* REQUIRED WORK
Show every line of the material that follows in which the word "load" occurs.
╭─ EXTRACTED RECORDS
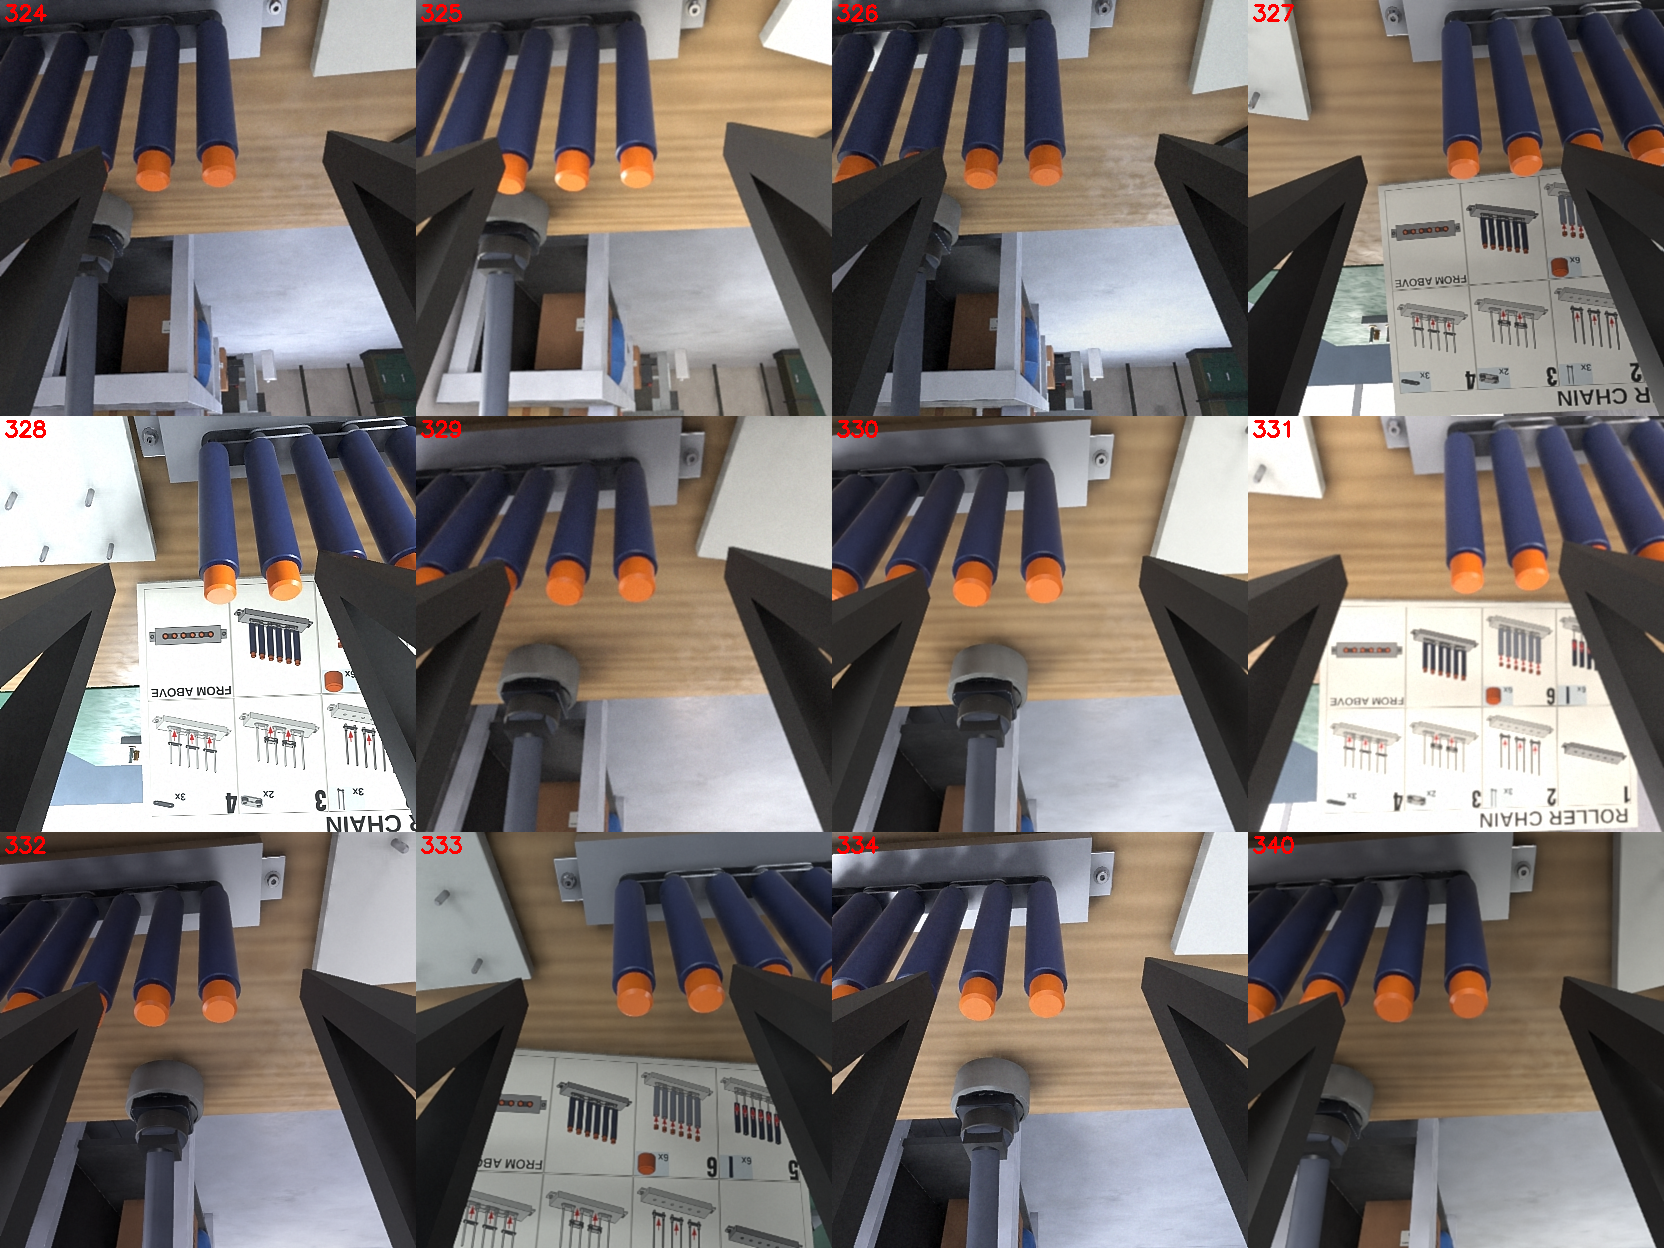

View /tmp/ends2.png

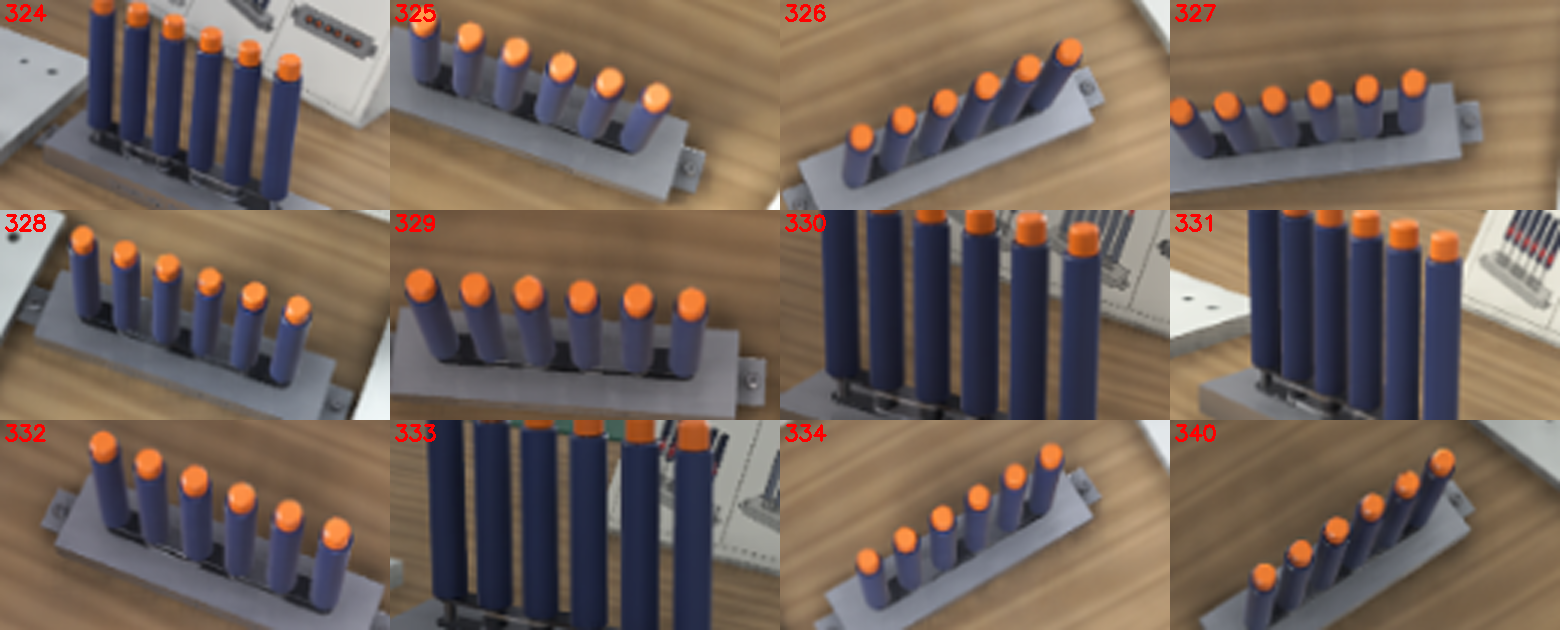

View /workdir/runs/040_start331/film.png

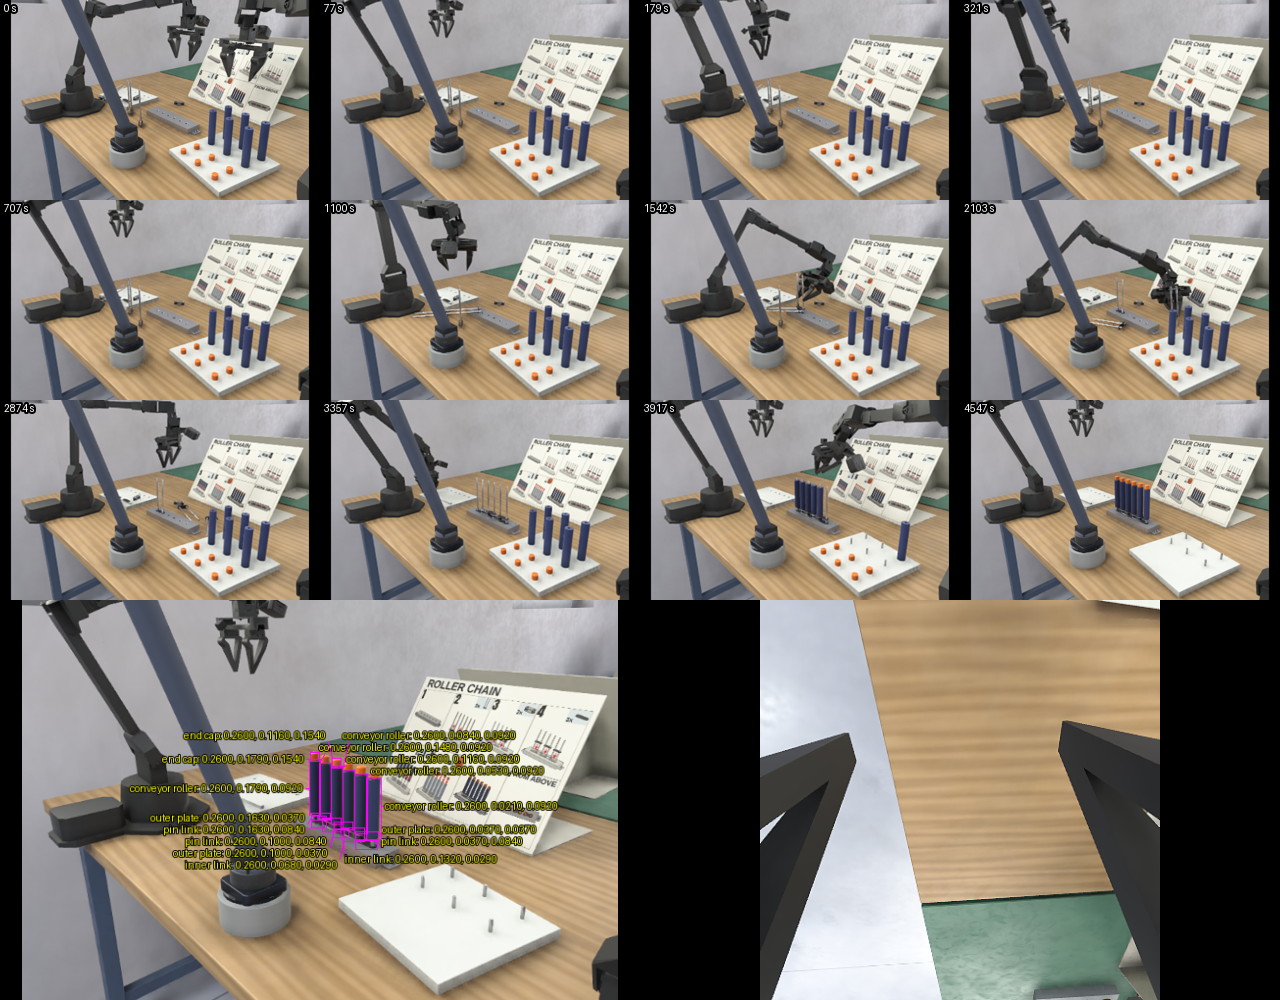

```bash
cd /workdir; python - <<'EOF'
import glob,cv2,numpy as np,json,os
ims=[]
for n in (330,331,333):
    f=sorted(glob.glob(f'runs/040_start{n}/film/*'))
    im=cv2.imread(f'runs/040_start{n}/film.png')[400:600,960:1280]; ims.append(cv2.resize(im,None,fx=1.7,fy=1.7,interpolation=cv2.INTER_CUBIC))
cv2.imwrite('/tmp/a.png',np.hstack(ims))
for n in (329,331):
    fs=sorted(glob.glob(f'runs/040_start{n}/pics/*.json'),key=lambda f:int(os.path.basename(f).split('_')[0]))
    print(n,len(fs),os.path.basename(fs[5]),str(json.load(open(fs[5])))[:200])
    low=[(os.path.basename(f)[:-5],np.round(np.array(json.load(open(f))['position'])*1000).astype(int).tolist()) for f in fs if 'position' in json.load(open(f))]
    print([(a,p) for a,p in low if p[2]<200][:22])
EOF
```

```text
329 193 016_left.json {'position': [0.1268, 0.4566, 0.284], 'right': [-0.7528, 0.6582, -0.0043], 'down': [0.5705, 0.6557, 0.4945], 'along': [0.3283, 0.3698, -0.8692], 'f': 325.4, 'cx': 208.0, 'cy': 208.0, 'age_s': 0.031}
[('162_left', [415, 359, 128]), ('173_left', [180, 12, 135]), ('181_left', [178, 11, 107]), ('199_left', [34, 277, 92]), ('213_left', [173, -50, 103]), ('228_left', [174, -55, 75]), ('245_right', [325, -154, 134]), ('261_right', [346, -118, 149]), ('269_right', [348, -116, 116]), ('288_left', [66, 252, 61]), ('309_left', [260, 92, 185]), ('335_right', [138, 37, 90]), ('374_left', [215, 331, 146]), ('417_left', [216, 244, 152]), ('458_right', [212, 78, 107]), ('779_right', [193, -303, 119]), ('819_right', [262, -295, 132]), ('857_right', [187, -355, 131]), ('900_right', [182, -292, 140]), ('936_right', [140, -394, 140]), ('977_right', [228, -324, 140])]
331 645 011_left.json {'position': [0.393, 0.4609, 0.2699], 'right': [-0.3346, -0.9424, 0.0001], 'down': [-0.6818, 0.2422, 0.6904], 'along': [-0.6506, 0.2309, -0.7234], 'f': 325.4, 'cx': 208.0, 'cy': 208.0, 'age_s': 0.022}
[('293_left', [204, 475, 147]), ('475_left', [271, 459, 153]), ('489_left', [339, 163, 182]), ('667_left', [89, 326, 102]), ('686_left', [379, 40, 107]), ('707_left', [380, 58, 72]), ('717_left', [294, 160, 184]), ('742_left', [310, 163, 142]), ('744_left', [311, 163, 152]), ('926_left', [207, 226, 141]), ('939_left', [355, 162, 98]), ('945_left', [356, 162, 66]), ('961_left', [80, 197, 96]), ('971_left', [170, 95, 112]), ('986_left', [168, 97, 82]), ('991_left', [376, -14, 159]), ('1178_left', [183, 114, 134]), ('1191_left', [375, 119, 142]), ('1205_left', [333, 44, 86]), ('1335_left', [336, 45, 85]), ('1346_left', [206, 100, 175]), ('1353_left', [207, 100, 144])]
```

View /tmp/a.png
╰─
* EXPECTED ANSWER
    print(n,len(fs),os.path.basename(fs[5]),str(json.load(open(fs[5])))[:200])
    low=[(os.path.basename(f)[:-5],np.round(np.array(json.load(open(f))['position'])*1000).astype(int).tolist()) for f in fs if 'position' in json.load(open(f))]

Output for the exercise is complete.